Перед уходом, в последнем квартале короткой улицы, шериф заметил небольшую лавку. В витрине поблескивали самоцветы всех цветов и жемчуг всех размеров в золотых и серебряных ожерельях, часах, кольцах, брошках, кулонах, карманных пистолетах, заколках для галстуков, ремешках и портсигарах. Такая маленькая, лавка и сама напоминала шкатулку с драгоценностями — сияющий мирок, каким можно только любоваться, но войти в него — никогда. И все-таки шериф скомандовал остановиться, спешился, поправил одежду, тайком оглядываясь, нет ли поблизости прохожих, и зашел в ювелирный магазин.
Его люди долго ждали на солнце.
Наконец он вышел с самодовольной улыбкой и золотой цепочкой для часов, болтавшейся из петлицы в жилете и нырявшей в кармашек.
На равнине он достал деньги из кошеля, спрятанного глубокого за пазухой, и кликнул помощников.
— Вот, ребятки.
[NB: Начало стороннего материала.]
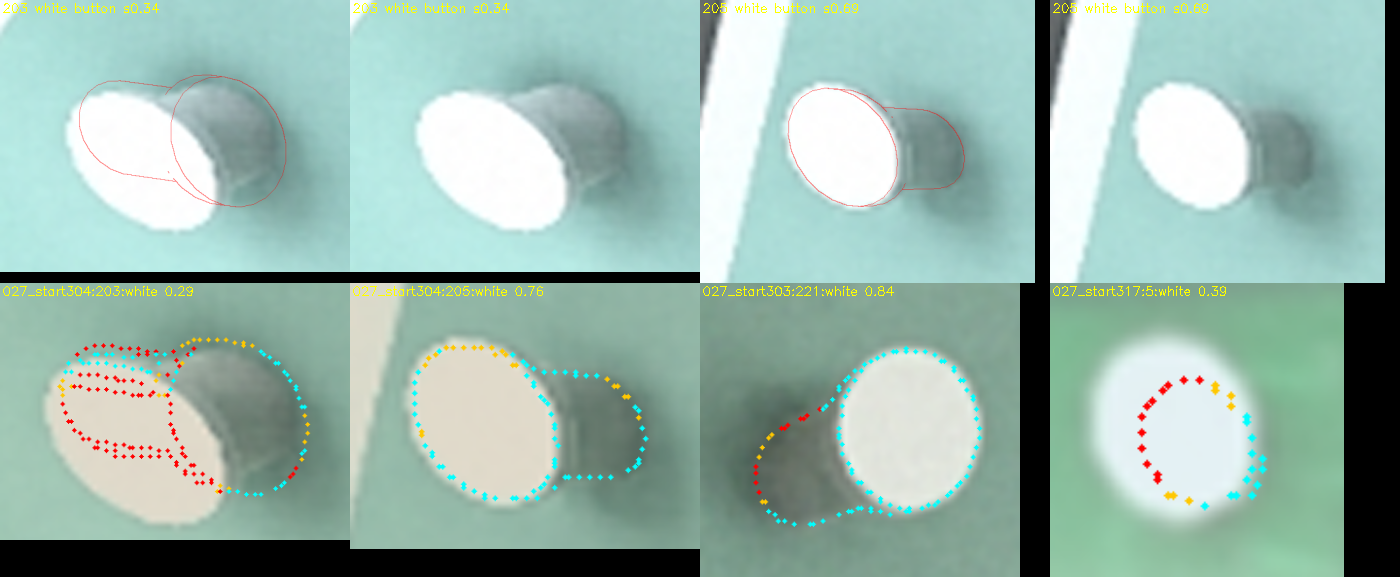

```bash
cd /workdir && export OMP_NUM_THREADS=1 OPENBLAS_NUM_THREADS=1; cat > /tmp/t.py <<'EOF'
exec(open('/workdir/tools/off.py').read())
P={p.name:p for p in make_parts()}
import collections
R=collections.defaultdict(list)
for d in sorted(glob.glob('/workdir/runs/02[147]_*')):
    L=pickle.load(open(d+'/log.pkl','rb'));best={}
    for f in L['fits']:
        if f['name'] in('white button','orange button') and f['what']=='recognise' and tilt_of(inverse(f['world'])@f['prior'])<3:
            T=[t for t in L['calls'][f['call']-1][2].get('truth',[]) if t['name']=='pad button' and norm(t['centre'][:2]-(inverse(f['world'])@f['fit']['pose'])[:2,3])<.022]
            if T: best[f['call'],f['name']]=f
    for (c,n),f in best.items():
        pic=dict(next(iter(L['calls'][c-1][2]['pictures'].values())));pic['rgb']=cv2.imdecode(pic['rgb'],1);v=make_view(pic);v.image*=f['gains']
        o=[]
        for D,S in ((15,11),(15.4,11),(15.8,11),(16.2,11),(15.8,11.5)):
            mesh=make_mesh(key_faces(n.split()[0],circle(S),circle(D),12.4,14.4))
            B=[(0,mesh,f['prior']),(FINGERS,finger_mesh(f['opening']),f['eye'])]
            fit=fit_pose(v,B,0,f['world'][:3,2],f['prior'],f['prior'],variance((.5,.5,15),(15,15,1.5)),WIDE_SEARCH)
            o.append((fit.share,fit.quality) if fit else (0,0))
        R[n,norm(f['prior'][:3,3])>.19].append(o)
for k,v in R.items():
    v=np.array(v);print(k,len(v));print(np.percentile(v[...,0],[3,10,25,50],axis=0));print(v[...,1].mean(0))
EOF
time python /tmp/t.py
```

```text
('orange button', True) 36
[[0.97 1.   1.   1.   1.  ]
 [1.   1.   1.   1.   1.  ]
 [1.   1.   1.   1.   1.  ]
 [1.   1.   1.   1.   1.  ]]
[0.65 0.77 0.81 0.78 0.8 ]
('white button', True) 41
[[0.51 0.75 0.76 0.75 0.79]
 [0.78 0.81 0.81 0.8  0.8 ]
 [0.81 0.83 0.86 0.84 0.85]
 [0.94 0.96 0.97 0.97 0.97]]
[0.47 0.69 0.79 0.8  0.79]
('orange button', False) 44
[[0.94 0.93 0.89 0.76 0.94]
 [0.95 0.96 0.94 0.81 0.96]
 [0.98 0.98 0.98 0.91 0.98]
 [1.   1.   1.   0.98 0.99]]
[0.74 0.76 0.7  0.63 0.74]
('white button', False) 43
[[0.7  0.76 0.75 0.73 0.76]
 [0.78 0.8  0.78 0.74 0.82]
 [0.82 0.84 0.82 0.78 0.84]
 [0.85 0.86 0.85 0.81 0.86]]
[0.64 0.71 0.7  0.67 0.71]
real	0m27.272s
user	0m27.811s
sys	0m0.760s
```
Закуска перед настоящей наградой.
Джозайя взял деньги с робкой жадностью, рассыпаясь в благодарностях. Аса отказался вежливым, но почти невидимым жестом, и отвернулся раньше, чем шериф успел высвободить гнев, собиравшийся у него на лице. После этого Аса и шериф не разговаривали. Джозайя и его начальник тем временем сближались — первый простирался в самом низком и раболепном подобострастии перед вторым.
Они продолжали путь через равнины. Хокан по-прежнему отказывался есть, соглашаясь, несмотря на мягкие уговоры Асы, только на воду. Через несколько дней, в очередном городке, шериф снова выставил Хокана рядом с плакатом и подробно расписал его поимку. Теперь он при своем невероятном героизме сумел одолеть не только Бегемота, но и несколько законов природы в придачу. Народ щедро жертвовал.
Хокана, слишком ослабевшего, чтобы держаться в седле, пришлось привязать к коню. Он не ел. Его даже перестали дразнить объедками. Если бы шериф не делал крюки в два последних городка, они бы уже прибыли к братству в Иллинойс. Когда шериф объявил, что они направляются в город, лежавший в противоположном направлении, Аса наконец подал голос.
— Это грех — казнить такую тварь без назидания остальным, — объяснил шериф. — Прежде чем его сбыть, я хочу просветить всех в городах от нас до братства.
— И заодно нагреться.
— Следи за языком, мерзавец.
— Он умрет.
— Конечно.
— Раньше, чем мы его доставим.
— Я его охраняю.
— Нет. От голода.
— Ха!
— Он не дотянет. Сам посмотри.
Шериф был не из тех, кто терпит чужие приказы, поэтому к кулю, лежащему на земле, он повернулся вопреки себе. И, опять-таки вопреки себе, внял словам Асы. Он усадил Хокана и сунул ему в лицо ложку с остатками кукурузной каши.
— Вставай, вонючий мешок грехов! Жри! — визжал он, раскрывая Хокану рот и впихивая кашу, что так и оставалась лежать непроглоченной. — Жри, смрадное дьявольское отродье!
Хокан, запачканный едой, будто не чувствовал, как его хлещут по лицу.
— Хватит, — вмешался Аса.
Шериф не соизволил ответить. Просто твердо ткнул пальцем Асе в грудь и сурово полыхнул глазами. Джозайя ошарашенно отступил на пару шагов и наблюдал со стороны. Бормоча себе под нос, шериф подошел к коню, пошарил в седельной сумке и вернулся с жестяным ящиком Хокана, достал оттуда скальпель. Наклонился с ложкой в одной руке и скальпелем — в другой.
— Буду резать за каждую несъеденную ложку.